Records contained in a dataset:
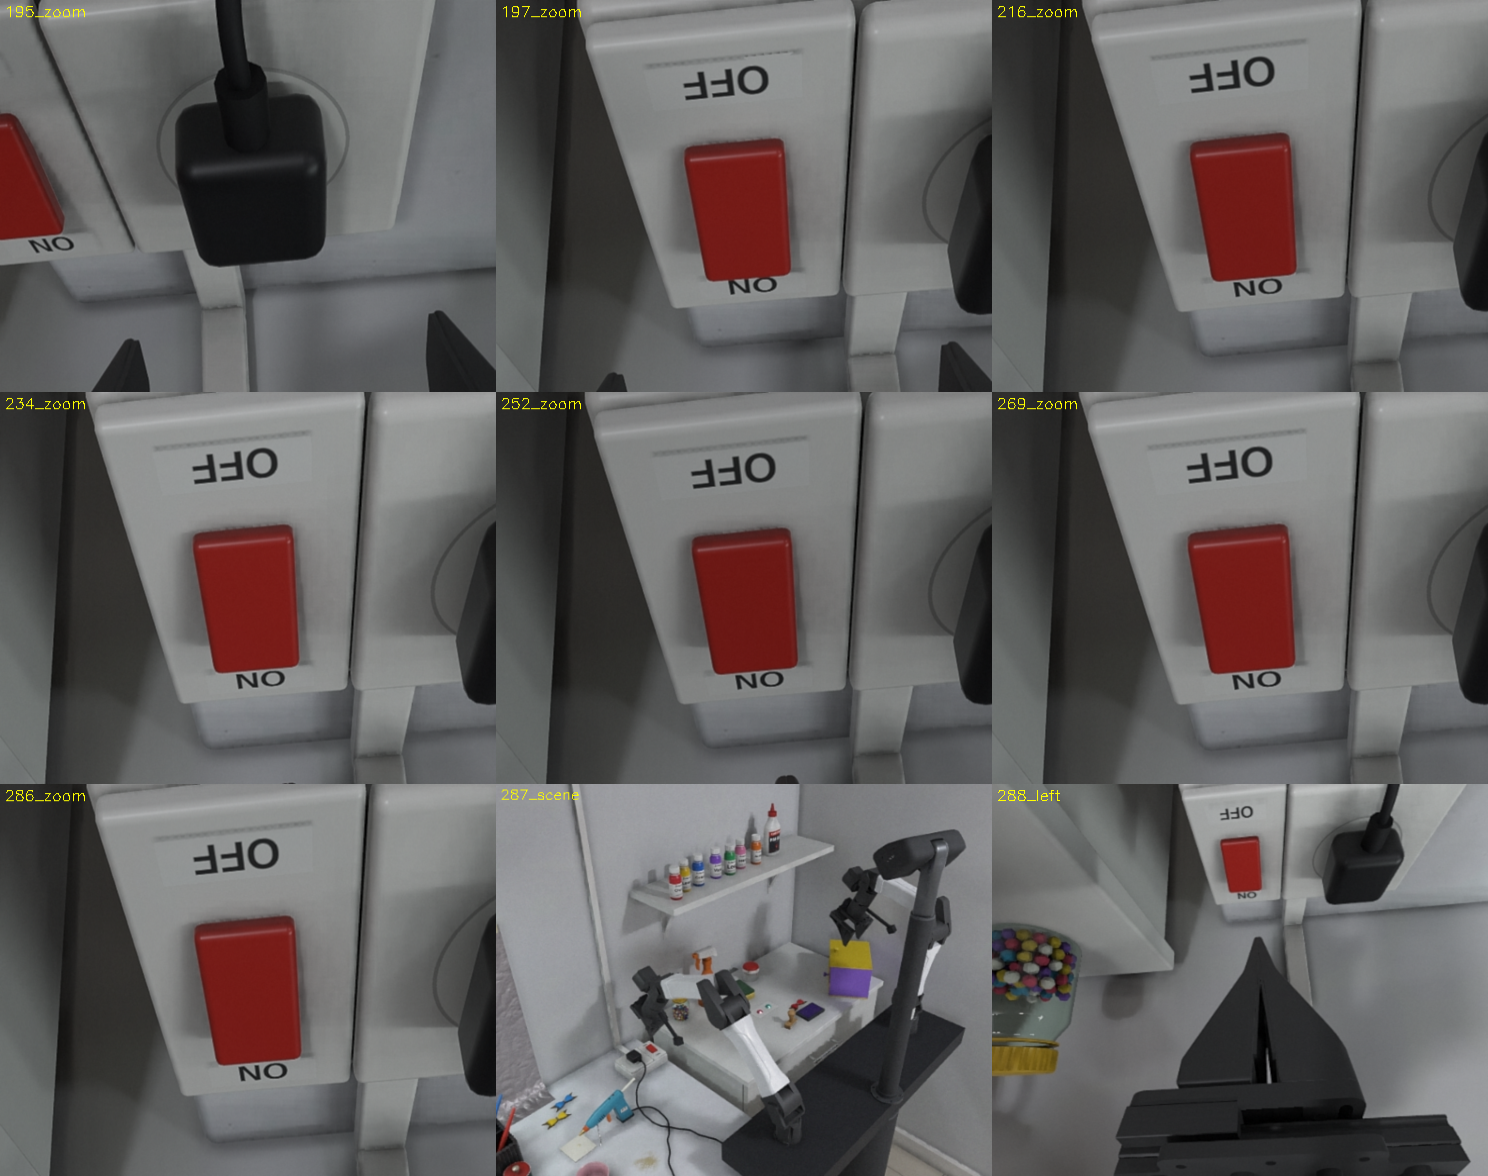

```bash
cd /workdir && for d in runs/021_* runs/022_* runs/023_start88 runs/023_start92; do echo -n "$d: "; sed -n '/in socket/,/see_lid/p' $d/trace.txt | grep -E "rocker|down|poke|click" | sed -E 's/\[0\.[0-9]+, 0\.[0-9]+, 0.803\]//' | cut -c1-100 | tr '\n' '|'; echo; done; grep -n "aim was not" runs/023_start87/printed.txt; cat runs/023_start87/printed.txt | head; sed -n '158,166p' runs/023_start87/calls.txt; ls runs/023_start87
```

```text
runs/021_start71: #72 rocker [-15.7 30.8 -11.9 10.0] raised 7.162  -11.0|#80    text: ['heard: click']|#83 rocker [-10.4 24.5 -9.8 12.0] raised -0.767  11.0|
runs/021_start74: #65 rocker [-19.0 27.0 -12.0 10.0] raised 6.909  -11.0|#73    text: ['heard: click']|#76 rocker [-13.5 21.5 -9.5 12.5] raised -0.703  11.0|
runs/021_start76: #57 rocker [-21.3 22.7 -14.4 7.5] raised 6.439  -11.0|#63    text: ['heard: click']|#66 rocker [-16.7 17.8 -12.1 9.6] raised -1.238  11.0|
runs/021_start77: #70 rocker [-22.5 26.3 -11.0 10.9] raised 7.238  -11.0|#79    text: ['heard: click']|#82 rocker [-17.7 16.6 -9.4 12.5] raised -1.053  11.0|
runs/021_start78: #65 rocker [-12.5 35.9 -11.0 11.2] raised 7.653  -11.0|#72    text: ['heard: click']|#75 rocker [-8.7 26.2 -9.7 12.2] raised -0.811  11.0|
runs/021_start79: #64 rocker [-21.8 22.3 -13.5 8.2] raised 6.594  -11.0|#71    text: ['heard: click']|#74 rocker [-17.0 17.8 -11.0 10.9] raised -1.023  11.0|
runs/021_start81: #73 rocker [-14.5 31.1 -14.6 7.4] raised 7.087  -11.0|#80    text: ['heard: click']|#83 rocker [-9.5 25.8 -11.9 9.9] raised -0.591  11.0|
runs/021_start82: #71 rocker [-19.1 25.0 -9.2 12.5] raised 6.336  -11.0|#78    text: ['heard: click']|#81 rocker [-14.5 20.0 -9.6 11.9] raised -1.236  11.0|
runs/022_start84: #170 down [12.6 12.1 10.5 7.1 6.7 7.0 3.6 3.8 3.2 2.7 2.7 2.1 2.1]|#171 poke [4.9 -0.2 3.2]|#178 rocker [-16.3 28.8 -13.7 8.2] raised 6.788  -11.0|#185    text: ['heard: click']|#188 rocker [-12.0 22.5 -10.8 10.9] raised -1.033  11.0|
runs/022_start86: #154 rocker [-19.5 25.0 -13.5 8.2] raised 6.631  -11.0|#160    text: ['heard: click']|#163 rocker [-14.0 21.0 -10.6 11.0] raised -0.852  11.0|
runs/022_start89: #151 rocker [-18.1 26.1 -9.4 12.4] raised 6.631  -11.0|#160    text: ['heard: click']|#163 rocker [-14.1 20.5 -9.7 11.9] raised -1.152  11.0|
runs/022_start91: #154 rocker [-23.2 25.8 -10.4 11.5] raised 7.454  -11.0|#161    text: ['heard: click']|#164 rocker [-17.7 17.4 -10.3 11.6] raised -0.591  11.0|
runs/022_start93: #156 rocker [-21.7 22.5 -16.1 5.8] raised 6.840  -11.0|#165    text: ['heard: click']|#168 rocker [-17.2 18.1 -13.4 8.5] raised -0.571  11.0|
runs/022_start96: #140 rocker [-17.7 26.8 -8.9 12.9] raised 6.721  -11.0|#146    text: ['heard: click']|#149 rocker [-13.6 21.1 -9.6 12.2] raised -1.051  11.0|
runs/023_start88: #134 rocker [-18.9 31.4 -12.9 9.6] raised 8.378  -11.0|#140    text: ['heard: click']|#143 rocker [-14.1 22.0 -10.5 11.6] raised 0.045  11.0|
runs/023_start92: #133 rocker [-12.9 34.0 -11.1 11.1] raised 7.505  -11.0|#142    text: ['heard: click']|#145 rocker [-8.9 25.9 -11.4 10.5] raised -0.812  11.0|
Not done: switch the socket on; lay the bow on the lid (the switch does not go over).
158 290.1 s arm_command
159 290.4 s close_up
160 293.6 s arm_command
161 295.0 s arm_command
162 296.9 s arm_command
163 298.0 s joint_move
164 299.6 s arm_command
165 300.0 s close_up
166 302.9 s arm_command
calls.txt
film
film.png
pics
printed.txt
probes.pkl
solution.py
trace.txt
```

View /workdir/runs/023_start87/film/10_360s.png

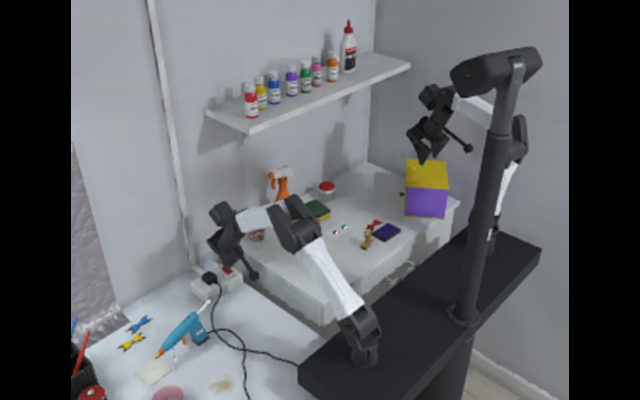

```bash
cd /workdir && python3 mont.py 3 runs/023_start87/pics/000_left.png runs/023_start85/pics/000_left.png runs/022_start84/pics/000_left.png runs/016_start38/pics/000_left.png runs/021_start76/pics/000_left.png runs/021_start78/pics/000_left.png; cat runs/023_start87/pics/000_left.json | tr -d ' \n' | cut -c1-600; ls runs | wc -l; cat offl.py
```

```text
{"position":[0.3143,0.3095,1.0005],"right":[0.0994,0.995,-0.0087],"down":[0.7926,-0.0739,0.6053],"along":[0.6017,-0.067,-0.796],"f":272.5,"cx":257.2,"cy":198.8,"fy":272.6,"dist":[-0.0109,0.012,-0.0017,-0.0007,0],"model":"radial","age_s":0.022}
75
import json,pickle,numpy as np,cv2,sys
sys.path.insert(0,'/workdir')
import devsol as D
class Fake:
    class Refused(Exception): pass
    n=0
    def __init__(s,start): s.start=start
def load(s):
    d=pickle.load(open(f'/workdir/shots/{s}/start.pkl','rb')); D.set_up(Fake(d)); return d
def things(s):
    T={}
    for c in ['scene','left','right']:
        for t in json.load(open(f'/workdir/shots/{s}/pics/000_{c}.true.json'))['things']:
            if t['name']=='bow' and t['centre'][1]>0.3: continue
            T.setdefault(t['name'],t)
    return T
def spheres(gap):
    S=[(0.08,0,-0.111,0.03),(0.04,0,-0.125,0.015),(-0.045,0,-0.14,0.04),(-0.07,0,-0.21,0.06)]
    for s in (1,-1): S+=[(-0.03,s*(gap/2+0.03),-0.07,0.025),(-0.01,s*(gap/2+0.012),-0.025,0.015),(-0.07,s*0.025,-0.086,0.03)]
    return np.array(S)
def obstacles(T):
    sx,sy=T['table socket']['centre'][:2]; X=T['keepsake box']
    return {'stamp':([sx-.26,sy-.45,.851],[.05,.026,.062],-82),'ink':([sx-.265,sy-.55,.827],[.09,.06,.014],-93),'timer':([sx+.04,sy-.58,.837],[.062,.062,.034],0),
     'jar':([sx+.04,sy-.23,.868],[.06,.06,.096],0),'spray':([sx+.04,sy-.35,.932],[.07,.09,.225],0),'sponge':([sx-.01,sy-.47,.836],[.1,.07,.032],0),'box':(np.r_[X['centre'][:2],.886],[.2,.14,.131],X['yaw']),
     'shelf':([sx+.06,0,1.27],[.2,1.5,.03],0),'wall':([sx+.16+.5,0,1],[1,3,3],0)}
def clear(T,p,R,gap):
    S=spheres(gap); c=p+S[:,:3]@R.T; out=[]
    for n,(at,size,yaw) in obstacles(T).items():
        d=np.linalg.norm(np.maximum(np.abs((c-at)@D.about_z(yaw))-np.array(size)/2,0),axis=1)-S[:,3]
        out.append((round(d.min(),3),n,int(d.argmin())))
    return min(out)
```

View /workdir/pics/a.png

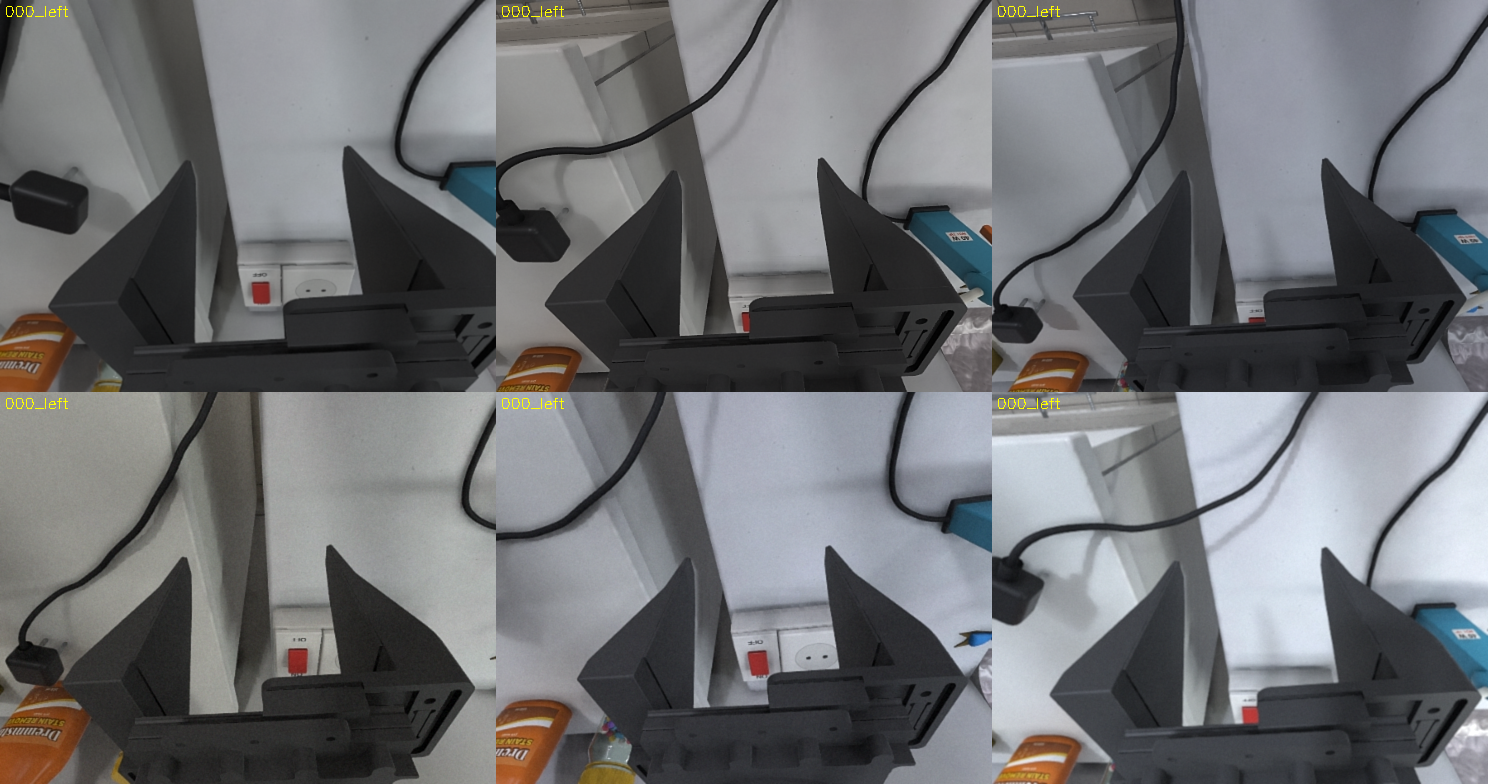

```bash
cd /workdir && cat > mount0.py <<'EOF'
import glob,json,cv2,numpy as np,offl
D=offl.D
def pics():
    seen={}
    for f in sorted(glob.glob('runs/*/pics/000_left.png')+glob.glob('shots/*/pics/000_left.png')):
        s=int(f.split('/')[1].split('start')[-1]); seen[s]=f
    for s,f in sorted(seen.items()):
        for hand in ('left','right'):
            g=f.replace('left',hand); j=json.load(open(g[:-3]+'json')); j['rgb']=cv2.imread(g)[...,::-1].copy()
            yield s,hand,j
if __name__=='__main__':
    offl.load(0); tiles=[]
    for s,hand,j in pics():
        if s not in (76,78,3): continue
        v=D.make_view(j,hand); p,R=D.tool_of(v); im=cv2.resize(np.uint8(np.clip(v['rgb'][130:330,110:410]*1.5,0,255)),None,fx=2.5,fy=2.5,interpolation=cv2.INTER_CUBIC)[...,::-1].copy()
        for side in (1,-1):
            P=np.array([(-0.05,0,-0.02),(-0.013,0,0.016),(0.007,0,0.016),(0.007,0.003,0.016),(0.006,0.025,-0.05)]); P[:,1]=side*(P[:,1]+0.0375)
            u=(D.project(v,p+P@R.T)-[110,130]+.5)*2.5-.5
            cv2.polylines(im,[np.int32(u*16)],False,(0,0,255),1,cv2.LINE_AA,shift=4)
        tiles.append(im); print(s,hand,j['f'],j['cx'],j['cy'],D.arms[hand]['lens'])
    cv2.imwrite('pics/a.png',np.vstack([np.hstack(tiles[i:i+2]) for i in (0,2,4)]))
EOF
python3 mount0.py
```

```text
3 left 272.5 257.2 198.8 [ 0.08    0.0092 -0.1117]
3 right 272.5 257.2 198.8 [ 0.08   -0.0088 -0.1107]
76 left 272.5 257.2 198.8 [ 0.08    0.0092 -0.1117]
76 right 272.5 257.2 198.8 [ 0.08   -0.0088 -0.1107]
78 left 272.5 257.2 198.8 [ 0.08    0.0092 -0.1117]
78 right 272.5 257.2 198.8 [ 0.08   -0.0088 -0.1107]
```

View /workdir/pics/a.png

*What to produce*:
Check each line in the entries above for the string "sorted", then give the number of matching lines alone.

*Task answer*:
2